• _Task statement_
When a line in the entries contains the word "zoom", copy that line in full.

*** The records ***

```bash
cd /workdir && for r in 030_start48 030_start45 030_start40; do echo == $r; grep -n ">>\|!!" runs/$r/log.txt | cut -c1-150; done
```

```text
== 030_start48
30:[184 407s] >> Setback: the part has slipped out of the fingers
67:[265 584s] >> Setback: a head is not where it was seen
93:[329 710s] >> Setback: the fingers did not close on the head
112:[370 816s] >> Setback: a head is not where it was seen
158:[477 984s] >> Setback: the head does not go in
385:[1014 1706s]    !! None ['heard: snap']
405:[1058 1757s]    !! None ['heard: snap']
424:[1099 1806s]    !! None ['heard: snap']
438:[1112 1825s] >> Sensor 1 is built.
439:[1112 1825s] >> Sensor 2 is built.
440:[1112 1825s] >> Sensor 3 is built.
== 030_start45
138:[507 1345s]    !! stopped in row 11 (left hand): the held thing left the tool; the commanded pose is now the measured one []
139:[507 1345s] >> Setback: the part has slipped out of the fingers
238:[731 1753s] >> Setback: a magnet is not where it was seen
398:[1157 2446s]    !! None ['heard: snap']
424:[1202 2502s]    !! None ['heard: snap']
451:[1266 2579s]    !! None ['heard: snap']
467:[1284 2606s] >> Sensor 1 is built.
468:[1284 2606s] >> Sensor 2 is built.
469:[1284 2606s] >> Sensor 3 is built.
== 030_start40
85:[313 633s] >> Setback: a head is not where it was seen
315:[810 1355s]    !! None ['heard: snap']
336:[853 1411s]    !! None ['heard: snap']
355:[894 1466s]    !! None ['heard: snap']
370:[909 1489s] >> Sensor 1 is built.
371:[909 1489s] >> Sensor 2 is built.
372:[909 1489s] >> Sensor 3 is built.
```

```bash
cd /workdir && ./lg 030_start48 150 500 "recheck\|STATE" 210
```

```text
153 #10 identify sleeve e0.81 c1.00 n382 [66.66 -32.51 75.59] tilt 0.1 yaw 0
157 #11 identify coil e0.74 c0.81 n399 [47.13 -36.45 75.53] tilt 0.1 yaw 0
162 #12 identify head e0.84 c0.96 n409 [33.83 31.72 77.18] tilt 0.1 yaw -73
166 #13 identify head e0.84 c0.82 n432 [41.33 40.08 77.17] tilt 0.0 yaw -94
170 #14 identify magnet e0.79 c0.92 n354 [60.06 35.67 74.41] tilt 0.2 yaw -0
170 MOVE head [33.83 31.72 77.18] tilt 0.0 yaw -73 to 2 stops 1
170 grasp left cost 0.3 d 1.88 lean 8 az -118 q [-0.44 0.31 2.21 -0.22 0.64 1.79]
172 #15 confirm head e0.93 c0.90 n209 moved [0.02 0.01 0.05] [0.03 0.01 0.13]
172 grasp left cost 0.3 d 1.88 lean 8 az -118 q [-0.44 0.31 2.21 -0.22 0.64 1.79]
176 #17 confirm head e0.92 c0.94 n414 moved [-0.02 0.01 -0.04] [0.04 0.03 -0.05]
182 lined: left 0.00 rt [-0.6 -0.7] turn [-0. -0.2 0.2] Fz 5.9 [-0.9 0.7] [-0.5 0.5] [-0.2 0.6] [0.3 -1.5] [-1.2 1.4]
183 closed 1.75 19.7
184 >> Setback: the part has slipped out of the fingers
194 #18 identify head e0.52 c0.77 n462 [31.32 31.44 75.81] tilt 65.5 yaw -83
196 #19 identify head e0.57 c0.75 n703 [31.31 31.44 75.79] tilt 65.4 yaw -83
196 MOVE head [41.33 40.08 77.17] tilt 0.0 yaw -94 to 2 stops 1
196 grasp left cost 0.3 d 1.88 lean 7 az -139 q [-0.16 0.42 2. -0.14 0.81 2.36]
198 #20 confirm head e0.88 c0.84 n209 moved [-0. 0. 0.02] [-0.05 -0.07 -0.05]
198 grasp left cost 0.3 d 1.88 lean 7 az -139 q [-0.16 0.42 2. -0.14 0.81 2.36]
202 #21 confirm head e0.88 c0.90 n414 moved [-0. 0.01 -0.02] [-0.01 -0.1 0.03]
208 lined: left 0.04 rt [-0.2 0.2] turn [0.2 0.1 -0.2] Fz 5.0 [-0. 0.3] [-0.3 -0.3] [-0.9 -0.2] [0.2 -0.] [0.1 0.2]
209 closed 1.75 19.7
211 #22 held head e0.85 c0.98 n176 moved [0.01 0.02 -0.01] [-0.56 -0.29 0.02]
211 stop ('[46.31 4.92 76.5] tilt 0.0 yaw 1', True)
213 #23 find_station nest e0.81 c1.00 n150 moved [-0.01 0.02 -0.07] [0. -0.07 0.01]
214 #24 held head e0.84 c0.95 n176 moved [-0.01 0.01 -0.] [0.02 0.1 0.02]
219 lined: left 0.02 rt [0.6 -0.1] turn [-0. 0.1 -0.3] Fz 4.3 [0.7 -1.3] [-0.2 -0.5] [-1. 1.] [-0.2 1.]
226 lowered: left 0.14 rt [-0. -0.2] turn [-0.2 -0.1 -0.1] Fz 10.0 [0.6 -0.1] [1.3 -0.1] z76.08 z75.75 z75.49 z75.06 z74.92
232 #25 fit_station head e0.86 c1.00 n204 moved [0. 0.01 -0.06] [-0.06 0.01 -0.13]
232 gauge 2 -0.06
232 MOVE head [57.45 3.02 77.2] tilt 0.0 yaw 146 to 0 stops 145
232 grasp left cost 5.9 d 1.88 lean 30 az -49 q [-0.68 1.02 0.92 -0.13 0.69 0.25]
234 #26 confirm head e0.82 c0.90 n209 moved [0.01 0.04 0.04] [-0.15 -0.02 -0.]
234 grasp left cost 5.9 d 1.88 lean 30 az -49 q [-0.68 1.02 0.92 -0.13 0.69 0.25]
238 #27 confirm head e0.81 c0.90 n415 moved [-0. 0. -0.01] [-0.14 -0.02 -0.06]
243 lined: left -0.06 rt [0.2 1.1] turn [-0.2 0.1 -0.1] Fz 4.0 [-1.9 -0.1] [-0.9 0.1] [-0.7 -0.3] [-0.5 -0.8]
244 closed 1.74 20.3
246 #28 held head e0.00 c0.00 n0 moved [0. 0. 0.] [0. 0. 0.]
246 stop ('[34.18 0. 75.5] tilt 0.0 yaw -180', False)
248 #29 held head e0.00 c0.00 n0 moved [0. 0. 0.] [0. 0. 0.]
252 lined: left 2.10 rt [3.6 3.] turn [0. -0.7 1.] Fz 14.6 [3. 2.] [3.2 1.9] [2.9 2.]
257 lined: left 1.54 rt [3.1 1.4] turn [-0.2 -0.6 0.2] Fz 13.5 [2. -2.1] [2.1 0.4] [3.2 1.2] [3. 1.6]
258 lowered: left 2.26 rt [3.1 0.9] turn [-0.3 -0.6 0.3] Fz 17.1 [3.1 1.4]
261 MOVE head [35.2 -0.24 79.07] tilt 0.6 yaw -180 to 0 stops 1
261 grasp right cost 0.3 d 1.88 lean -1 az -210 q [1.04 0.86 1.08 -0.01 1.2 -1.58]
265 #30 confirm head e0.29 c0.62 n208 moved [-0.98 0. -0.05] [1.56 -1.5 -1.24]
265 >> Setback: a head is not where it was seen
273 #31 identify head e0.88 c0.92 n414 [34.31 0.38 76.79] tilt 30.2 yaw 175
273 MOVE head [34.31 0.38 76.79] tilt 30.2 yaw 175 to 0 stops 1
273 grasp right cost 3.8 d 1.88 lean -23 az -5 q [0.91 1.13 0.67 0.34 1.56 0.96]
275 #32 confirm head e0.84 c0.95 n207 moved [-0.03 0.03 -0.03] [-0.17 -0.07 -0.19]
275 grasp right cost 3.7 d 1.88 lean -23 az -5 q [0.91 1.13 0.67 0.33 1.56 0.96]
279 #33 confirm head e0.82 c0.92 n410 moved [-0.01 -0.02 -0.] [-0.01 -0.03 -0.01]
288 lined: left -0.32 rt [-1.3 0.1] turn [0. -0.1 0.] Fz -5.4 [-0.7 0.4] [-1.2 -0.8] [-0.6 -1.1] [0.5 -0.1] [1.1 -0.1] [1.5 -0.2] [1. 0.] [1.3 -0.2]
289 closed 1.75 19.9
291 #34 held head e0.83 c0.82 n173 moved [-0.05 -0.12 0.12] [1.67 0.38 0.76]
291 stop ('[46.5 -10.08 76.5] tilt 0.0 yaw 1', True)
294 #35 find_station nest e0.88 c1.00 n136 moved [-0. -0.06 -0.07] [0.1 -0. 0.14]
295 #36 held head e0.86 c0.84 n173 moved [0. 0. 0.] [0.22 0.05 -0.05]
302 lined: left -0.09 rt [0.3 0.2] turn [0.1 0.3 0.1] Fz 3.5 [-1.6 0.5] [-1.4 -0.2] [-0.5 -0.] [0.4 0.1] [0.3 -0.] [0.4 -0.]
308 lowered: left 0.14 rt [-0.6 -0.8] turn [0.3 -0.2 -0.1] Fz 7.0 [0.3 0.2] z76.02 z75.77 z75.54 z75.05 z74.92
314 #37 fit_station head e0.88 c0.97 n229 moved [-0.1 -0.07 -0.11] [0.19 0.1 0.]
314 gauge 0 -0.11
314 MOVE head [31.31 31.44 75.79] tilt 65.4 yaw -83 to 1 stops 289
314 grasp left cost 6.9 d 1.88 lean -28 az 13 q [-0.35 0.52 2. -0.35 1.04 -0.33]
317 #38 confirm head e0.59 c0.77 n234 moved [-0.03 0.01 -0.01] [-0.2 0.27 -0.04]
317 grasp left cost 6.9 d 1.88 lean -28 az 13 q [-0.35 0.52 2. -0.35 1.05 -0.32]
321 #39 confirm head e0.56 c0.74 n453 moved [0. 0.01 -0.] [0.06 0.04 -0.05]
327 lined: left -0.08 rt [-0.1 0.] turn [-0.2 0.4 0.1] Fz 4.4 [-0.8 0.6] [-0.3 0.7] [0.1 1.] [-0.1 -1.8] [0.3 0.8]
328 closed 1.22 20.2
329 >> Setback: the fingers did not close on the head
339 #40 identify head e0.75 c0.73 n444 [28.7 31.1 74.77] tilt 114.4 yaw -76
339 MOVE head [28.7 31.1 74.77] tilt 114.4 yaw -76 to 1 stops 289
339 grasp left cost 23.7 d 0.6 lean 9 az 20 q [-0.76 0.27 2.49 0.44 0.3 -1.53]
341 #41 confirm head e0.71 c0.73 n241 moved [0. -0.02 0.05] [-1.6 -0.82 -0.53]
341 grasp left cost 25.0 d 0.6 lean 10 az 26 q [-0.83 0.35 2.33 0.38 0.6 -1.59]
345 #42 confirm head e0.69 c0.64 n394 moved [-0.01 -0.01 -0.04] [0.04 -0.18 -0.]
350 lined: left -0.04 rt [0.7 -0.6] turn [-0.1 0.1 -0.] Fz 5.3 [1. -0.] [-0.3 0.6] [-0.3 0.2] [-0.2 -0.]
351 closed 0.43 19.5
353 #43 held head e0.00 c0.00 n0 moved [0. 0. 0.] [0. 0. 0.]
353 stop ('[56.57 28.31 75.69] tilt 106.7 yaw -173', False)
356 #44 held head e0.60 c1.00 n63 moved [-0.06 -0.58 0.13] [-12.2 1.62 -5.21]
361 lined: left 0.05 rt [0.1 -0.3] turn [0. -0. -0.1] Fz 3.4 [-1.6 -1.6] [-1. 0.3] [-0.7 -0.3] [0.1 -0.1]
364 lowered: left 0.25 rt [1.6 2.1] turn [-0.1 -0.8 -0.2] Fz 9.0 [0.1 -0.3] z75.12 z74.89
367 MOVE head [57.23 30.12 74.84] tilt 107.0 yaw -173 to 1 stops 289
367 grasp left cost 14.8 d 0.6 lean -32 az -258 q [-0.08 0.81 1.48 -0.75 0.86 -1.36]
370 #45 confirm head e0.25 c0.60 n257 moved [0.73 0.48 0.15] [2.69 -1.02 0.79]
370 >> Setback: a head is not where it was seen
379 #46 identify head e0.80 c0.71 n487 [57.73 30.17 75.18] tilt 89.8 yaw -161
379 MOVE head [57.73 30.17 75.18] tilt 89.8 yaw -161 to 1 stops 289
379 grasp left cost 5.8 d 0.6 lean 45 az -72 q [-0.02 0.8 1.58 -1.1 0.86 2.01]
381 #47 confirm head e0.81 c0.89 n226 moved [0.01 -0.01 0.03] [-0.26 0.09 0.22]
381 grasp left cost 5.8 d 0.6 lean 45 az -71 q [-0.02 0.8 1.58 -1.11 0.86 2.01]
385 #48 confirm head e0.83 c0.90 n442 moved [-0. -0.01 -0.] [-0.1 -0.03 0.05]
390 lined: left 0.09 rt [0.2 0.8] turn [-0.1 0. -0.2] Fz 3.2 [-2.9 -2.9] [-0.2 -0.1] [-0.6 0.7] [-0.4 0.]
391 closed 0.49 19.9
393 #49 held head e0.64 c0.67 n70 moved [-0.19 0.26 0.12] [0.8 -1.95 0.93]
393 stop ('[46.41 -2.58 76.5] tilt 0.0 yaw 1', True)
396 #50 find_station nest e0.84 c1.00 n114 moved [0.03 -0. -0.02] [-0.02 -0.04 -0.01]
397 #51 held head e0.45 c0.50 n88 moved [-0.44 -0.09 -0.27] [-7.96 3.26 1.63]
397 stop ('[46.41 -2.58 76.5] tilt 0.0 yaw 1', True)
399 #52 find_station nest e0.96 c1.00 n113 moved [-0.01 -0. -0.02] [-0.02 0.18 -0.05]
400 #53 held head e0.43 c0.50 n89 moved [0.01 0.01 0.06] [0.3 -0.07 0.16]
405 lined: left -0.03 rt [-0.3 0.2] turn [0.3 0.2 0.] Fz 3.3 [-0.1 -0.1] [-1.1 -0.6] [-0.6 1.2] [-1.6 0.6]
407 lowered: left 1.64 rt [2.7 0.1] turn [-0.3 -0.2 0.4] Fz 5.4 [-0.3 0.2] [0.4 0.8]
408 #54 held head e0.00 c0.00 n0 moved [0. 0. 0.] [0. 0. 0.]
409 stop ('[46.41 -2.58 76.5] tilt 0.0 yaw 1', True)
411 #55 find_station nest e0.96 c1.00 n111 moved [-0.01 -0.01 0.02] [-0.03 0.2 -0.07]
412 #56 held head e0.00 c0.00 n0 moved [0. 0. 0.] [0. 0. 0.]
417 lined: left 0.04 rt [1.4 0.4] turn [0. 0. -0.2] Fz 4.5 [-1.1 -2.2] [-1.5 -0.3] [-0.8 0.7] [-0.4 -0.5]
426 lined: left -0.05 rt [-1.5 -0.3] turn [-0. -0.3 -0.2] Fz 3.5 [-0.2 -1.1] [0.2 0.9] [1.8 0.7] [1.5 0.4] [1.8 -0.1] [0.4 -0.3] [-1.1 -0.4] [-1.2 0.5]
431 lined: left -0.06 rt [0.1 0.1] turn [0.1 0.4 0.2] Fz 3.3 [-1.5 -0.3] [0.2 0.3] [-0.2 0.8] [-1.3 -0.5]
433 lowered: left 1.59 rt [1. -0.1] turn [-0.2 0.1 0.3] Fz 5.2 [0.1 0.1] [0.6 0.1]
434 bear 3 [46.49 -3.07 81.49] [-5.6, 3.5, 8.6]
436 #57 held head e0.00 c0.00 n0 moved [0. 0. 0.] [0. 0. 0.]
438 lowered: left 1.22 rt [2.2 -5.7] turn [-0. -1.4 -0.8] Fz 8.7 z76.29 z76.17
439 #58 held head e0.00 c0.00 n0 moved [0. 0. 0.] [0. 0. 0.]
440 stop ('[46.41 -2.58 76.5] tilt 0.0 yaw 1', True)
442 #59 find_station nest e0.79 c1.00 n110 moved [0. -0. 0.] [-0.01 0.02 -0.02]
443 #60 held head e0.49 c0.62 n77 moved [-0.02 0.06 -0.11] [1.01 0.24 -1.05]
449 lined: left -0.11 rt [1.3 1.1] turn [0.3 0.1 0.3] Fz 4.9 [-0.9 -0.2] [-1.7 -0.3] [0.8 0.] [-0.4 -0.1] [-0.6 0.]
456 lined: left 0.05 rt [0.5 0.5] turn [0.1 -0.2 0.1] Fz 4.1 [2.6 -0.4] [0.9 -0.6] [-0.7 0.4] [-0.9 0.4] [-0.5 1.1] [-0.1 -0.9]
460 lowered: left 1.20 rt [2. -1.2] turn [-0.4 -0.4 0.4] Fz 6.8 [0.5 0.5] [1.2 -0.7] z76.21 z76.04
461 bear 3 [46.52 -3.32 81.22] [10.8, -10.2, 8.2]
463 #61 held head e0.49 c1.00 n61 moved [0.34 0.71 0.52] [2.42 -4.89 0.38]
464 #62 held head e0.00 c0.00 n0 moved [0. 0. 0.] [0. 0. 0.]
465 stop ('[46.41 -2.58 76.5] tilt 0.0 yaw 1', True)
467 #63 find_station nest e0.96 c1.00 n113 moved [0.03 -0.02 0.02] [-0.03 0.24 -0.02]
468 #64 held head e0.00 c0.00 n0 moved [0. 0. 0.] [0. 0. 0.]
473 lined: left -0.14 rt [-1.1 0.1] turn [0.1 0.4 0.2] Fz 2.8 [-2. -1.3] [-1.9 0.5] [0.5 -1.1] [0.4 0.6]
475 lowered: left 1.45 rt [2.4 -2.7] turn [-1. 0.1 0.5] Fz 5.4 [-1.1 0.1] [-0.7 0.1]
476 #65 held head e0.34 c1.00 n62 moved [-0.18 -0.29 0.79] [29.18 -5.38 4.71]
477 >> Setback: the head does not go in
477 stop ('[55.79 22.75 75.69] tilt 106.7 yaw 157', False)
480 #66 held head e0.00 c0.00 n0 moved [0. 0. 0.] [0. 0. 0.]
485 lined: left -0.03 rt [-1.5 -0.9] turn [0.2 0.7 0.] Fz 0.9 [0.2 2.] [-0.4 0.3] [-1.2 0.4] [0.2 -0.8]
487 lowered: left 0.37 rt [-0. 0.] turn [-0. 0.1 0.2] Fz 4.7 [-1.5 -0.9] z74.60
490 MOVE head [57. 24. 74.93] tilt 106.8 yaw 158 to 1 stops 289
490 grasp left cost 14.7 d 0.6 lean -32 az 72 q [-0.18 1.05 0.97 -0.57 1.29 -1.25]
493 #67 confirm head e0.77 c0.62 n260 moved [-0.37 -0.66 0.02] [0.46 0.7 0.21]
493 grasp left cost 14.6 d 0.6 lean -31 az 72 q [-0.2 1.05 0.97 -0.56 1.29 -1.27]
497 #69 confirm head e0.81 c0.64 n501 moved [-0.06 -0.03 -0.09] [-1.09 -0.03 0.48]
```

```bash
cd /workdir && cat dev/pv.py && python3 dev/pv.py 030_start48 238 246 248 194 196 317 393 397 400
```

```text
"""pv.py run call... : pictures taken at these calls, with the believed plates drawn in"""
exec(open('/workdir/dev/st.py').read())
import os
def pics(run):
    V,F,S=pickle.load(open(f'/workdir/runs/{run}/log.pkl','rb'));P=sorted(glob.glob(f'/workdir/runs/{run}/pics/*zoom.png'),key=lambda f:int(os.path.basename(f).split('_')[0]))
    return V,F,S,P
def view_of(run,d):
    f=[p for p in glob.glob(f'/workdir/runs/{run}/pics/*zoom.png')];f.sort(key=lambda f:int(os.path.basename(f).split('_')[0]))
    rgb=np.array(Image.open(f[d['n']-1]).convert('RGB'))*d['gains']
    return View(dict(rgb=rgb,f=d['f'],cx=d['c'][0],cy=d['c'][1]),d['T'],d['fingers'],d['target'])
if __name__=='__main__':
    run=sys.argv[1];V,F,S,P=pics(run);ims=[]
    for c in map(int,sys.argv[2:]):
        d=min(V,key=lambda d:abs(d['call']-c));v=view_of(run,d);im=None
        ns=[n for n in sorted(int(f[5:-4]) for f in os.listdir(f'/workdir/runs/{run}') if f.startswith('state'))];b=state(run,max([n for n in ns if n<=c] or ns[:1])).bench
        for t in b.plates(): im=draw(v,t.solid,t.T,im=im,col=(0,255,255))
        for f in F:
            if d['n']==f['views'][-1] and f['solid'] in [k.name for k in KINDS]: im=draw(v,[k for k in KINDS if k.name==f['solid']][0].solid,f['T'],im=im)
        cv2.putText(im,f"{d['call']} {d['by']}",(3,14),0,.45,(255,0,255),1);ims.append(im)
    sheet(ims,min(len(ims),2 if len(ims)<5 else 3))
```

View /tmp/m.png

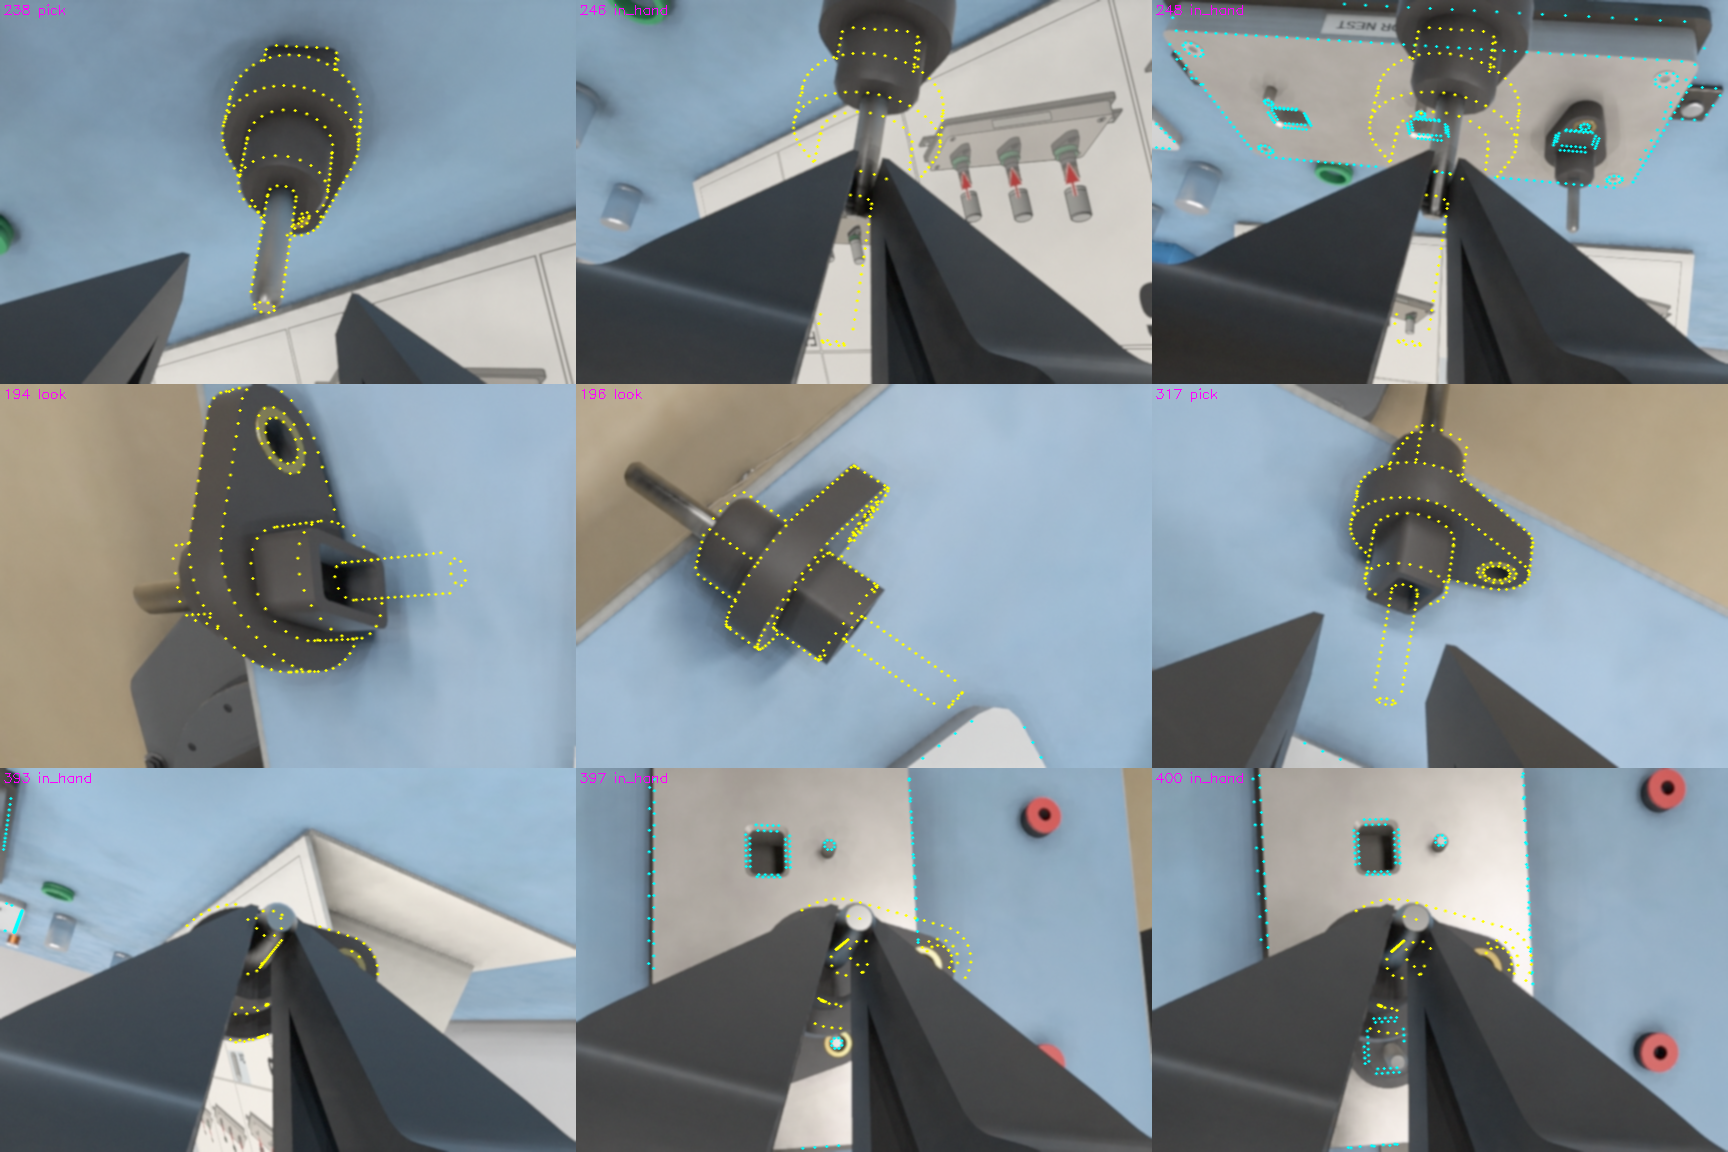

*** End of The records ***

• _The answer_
    V,F,S=pickle.load(open(f'/workdir/runs/{run}/log.pkl','rb'));P=sorted(glob.glob(f'/workdir/runs/{run}/pics/*zoom.png'),key=lambda f:int(os.path.basename(f).split('_')[0]))
    f=[p for p in glob.glob(f'/workdir/runs/{run}/pics/*zoom.png')];f.sort(key=lambda f:int(os.path.basename(f).split('_')[0]))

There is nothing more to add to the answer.